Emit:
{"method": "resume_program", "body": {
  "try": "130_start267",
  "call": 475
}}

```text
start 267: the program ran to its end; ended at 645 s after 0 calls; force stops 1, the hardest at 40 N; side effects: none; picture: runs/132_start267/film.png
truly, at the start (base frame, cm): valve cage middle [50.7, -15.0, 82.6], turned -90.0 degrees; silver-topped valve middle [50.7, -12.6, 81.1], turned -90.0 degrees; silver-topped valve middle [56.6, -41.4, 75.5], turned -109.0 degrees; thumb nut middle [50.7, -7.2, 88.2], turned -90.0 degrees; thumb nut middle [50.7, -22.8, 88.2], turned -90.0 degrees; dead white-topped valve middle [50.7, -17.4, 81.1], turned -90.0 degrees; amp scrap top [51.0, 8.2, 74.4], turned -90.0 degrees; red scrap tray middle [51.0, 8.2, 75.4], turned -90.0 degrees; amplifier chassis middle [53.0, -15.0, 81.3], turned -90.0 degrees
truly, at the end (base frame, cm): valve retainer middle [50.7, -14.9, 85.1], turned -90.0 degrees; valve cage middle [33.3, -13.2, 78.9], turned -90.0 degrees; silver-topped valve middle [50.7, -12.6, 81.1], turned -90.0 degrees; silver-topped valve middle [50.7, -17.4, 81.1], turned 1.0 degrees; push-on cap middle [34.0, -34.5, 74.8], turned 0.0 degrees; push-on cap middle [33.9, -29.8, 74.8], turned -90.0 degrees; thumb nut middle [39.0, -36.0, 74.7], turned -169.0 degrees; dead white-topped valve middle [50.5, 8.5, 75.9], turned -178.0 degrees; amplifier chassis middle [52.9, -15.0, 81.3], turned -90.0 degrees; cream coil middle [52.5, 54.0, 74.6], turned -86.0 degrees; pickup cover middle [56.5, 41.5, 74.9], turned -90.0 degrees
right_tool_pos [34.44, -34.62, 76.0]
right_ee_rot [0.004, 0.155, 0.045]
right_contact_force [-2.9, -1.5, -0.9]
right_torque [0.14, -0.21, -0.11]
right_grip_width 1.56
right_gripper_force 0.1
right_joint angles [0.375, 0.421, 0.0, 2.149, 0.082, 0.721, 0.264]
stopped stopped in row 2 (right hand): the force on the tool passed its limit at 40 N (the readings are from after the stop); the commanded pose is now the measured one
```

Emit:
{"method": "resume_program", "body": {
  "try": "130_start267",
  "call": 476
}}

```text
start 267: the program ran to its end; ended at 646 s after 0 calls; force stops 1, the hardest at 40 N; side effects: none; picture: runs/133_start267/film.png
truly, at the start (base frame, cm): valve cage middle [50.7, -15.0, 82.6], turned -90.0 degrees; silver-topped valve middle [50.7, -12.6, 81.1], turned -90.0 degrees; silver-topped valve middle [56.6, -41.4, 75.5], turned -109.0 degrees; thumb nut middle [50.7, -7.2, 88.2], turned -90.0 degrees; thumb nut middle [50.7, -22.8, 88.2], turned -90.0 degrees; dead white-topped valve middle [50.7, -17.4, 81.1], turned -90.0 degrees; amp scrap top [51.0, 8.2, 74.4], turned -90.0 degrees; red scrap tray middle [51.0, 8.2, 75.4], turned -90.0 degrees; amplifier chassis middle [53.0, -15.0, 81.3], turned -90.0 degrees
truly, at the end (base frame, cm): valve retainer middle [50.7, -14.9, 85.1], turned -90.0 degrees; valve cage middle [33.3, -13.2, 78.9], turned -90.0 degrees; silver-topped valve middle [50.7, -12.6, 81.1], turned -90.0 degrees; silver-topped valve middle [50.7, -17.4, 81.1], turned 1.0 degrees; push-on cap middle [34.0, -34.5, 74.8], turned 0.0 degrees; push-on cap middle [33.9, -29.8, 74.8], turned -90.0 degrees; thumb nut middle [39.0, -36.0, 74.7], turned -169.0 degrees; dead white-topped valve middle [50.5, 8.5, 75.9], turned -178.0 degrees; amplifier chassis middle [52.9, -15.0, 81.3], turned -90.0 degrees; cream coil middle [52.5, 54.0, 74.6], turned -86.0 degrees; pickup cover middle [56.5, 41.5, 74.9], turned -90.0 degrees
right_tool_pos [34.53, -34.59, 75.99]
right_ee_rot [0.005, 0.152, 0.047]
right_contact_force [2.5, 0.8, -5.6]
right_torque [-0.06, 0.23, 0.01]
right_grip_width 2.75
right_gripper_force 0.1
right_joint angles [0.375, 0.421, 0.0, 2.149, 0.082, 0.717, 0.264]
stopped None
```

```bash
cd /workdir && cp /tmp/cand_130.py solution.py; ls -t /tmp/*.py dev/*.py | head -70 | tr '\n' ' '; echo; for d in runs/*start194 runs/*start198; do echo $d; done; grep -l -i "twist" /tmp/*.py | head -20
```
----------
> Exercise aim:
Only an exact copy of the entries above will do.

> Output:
Emit:
{"method": "resume_program", "body": {
  "try": "130_start267",
  "call": 475
}}

```text
start 267: the program ran to its end; ended at 645 s after 0 calls; force stops 1, the hardest at 40 N; side effects: none; picture: runs/132_start267/film.png
truly, at the start (base frame, cm): valve cage middle [50.7, -15.0, 82.6], turned -90.0 degrees; silver-topped valve middle [50.7, -12.6, 81.1], turned -90.0 degrees; silver-topped valve middle [56.6, -41.4, 75.5], turned -109.0 degrees; thumb nut middle [50.7, -7.2, 88.2], turned -90.0 degrees; thumb nut middle [50.7, -22.8, 88.2], turned -90.0 degrees; dead white-topped valve middle [50.7, -17.4, 81.1], turned -90.0 degrees; amp scrap top [51.0, 8.2, 74.4], turned -90.0 degrees; red scrap tray middle [51.0, 8.2, 75.4], turned -90.0 degrees; amplifier chassis middle [53.0, -15.0, 81.3], turned -90.0 degrees
truly, at the end (base frame, cm): valve retainer middle [50.7, -14.9, 85.1], turned -90.0 degrees; valve cage middle [33.3, -13.2, 78.9], turned -90.0 degrees; silver-topped valve middle [50.7, -12.6, 81.1], turned -90.0 degrees; silver-topped valve middle [50.7, -17.4, 81.1], turned 1.0 degrees; push-on cap middle [34.0, -34.5, 74.8], turned 0.0 degrees; push-on cap middle [33.9, -29.8, 74.8], turned -90.0 degrees; thumb nut middle [39.0, -36.0, 74.7], turned -169.0 degrees; dead white-topped valve middle [50.5, 8.5, 75.9], turned -178.0 degrees; amplifier chassis middle [52.9, -15.0, 81.3], turned -90.0 degrees; cream coil middle [52.5, 54.0, 74.6], turned -86.0 degrees; pickup cover middle [56.5, 41.5, 74.9], turned -90.0 degrees
right_tool_pos [34.44, -34.62, 76.0]
right_ee_rot [0.004, 0.155, 0.045]
right_contact_force [-2.9, -1.5, -0.9]
right_torque [0.14, -0.21, -0.11]
right_grip_width 1.56
right_gripper_force 0.1
right_joint angles [0.375, 0.421, 0.0, 2.149, 0.082, 0.721, 0.264]
stopped stopped in row 2 (right hand): the force on the tool passed its limit at 40 N (the readings are from after the stop); the commanded pose is now the measured one
```

Emit:
{"method": "resume_program", "body": {
  "try": "130_start267",
  "call": 476
}}

```text
start 267: the program ran to its end; ended at 646 s after 0 calls; force stops 1, the hardest at 40 N; side effects: none; picture: runs/133_start267/film.png
truly, at the start (base frame, cm): valve cage middle [50.7, -15.0, 82.6], turned -90.0 degrees; silver-topped valve middle [50.7, -12.6, 81.1], turned -90.0 degrees; silver-topped valve middle [56.6, -41.4, 75.5], turned -109.0 degrees; thumb nut middle [50.7, -7.2, 88.2], turned -90.0 degrees; thumb nut middle [50.7, -22.8, 88.2], turned -90.0 degrees; dead white-topped valve middle [50.7, -17.4, 81.1], turned -90.0 degrees; amp scrap top [51.0, 8.2, 74.4], turned -90.0 degrees; red scrap tray middle [51.0, 8.2, 75.4], turned -90.0 degrees; amplifier chassis middle [53.0, -15.0, 81.3], turned -90.0 degrees
truly, at the end (base frame, cm): valve retainer middle [50.7, -14.9, 85.1], turned -90.0 degrees; valve cage middle [33.3, -13.2, 78.9], turned -90.0 degrees; silver-topped valve middle [50.7, -12.6, 81.1], turned -90.0 degrees; silver-topped valve middle [50.7, -17.4, 81.1], turned 1.0 degrees; push-on cap middle [34.0, -34.5, 74.8], turned 0.0 degrees; push-on cap middle [33.9, -29.8, 74.8], turned -90.0 degrees; thumb nut middle [39.0, -36.0, 74.7], turned -169.0 degrees; dead white-topped valve middle [50.5, 8.5, 75.9], turned -178.0 degrees; amplifier chassis middle [52.9, -15.0, 81.3], turned -90.0 degrees; cream coil middle [52.5, 54.0, 74.6], turned -86.0 degrees; pickup cover middle [56.5, 41.5, 74.9], turned -90.0 degrees
right_tool_pos [34.53, -34.59, 75.99]
right_ee_rot [0.005, 0.152, 0.047]
right_contact_force [2.5, 0.8, -5.6]
right_torque [-0.06, 0.23, 0.01]
right_grip_width 2.75
right_gripper_force 0.1
right_joint angles [0.375, 0.421, 0.0, 2.149, 0.082, 0.717, 0.264]
stopped None
```

```bash
cd /workdir && cp /tmp/cand_130.py solution.py; ls -t /tmp/*.py dev/*.py | head -70 | tr '\n' ' '; echo; for d in runs/*start194 runs/*start198; do echo $d; done; grep -l -i "twist" /tmp/*.py | head -20
```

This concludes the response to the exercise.